Al centrarse en las configuraciones de poder y su evolución, este libro intenta evitar dos escollos. Por un lado, propone desviar la atención de los análisis que valoran los círculos intelectuales, las eminencias grises y las corrientes de pensamiento que supuestamente inspiran la ideología de los dirigentes del país. Adopta el enfoque de estudiar las coaliciones que aúnan competencias profesionales para ejercer el poder, las relaciones de poder entre rivales, así como las interdependencias entre el personal político y los autoproclamados representantes de la sociedad civil.

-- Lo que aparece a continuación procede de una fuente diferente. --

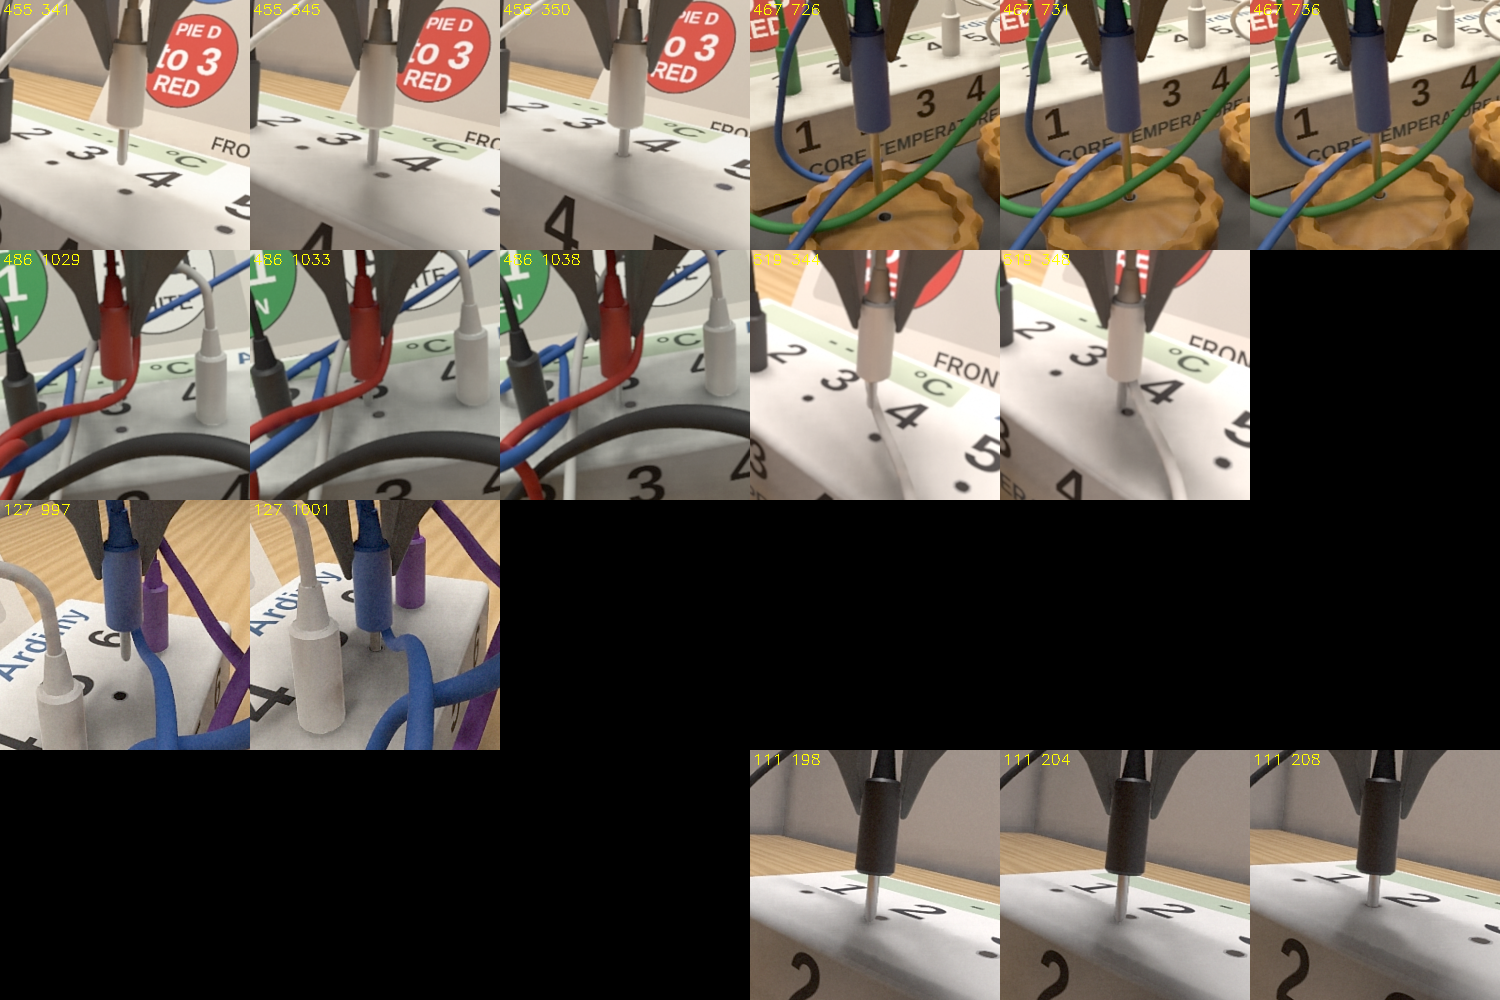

Al estar atento a las inflexiones que se han producido en las dos últimas décadas, también pretende distanciarse de los trabajos que pretenden cerrar el análisis del régimen político colocándole la etiqueta más adecuada. Ha habido muchos debates sobre este tema desde el final de la URSS. Decepcionados por los resultados de Rusia, los expertos en “transición democrática” han competido en imaginación: régimen “híbrido” o “dual”, democracia “cualificada” o “antiliberal”, autoritarismo “competitivo” o “neosoviético”… Si nadie se atreve a asociar a Rusia con una democracia, aunque sea imperfecta, el debate académico sigue su curso, sobre todo evaluando la pertinencia de considerar a este país como una “dictadura”, o incluso un Estado “fascista”.
A menudo se compara el poder en Rusia con un orden mafioso. El politólogo ruso Vladimir Gelman cita El Padrino para ilustrar el concepto de “consenso impuesto”, que define como una “oferta que no se puede rechazar”, porque los beneficios de ocupar una posición son, en su opinión, mayores que los costes de desafiarla. Observada desde finales de los años 90, la propagación de la jerga de los bajos fondos en el mundo político sirve a menudo como prueba de la demostración. La analogía también es retomada por los opositores, en particular Alexei Navalny cuando describió a Rusia Unida en 2011 como un “partido de ladrones y estafadores”, el término “ladrón” haciendo referencia a un estatus en el submundo criminal. La acusación se repite varias veces en este libro, asociando la “dictadura de la ley” con “métodos de gánster”. […]
Esta analogía se ha utilizado en numerosos estudios históricos y sociológicos. En efecto, las prácticas descritas en este libro recuerdan a las que despliegan los actores violentos para mantenerse en un territorio: el clientelismo, es decir, la concesión de favores a cambio de lealtad, la adhesión a convenciones no escritas, el arte de la intimidación y el chantaje, la legitimación a través de la respuesta a una petición de orden, o la valorización de una identidad y unos valores comunes.
Vladimir Putin y el ministro de Defenza, Sergei Shoigu (AFP)
Inspirado en dos décadas de investigación sobre el uso de la coacción en Rusia, este libro se centra en personajes y casos que me parecen emblemáticos del funcionamiento ordinario del poder. Se basa no sólo en mi propio trabajo, sino también en mi propia experiencia: he sido testigo de la progresión del autoritarismo en este país y yo mismo he pagado el precio de la “dictadura de la ley” al ser acusado de espionaje económico, juzgado y expulsado del país en 2008.
Escrito tras el inicio de la guerra en Ucrania, este libro intenta dar sentido a estas observaciones a la luz de la ofensiva actual. En un contexto tan cargado, que suscita ira y amargura, se corre el riesgo de sucumbir a la tentación de la sobreracionalización retrospectiva. El conflicto actual no estaba en los genes del putinismo y la formación del Estado ruso, constantemente sometida a fuerzas opuestas y a evoluciones contradictorias, construida a base de sacudidas, aceleraciones y retrocesos, podría haber seguido un curso muy diferente. Para evitar cualquier determinismo, se trata menos de identificar las causas que de dar sentido a los indicios que muestran cómo las fuerzas que actúan en la “dictadura del derecho” desde hace más de veinte años acompañan el endurecimiento autoritario del régimen.